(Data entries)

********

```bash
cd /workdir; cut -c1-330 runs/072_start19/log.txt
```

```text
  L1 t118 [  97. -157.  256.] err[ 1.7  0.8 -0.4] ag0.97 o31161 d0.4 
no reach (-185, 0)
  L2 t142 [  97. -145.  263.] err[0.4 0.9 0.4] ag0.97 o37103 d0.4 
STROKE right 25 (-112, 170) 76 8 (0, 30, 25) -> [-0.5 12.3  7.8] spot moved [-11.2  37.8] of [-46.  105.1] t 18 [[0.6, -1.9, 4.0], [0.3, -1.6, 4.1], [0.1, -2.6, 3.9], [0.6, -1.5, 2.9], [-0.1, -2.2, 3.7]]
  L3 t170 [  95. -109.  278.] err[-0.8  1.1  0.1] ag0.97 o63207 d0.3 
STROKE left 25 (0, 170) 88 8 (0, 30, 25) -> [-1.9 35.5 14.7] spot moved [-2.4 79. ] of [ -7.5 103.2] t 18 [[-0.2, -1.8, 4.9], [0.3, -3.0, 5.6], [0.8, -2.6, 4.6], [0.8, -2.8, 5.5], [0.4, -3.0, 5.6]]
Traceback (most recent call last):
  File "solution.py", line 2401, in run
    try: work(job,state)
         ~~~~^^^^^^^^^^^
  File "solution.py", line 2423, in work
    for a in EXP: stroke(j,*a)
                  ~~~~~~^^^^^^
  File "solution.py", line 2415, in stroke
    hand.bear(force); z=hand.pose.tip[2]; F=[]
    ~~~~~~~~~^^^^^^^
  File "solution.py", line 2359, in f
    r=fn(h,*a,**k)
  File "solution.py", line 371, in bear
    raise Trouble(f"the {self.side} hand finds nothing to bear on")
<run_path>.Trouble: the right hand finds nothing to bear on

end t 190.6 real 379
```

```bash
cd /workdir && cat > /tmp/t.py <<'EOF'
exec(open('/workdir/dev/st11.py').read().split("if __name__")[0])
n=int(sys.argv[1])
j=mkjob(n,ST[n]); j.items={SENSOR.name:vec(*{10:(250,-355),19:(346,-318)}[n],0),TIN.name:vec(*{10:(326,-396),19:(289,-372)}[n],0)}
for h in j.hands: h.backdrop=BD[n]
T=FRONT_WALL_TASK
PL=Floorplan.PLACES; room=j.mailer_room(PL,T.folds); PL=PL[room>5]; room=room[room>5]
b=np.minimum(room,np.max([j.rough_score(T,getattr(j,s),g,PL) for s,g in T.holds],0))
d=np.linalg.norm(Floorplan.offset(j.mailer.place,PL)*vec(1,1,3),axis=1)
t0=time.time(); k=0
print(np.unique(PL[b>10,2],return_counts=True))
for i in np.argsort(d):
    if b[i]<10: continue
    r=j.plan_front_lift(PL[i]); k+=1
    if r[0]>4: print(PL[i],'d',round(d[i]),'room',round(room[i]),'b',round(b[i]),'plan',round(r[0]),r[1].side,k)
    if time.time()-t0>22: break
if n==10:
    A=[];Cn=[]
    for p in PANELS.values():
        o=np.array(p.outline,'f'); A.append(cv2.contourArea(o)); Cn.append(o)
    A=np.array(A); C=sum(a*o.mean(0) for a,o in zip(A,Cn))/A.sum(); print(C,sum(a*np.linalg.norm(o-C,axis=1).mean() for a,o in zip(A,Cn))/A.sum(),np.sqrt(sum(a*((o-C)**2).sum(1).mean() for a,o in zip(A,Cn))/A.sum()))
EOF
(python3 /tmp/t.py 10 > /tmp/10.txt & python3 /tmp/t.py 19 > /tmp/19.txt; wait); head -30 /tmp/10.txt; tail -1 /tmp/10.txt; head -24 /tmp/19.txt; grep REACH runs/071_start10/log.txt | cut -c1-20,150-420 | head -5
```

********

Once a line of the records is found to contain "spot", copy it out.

STROKE right 25 (-112, 170) 76 8 (0, 30, 25) -> [-0.5 12.3  7.8] spot moved [-11.2  37.8] of [-46.  105.1] t 18 [[0.6, -1.9, 4.0], [0.3, -1.6, 4.1], [0.1, -2.6, 3.9], [0.6, -1.5, 2.9], [-0.1, -2.2, 3.7]]
STROKE left 25 (0, 170) 88 8 (0, 30, 25) -> [-1.9 35.5 14.7] spot moved [-2.4 79. ] of [ -7.5 103.2] t 18 [[-0.2, -1.8, 4.9], [0.3, -3.0, 5.6], [0.8, -2.6, 4.6], [0.8, -2.8, 5.5], [0.4, -3.0, 5.6]]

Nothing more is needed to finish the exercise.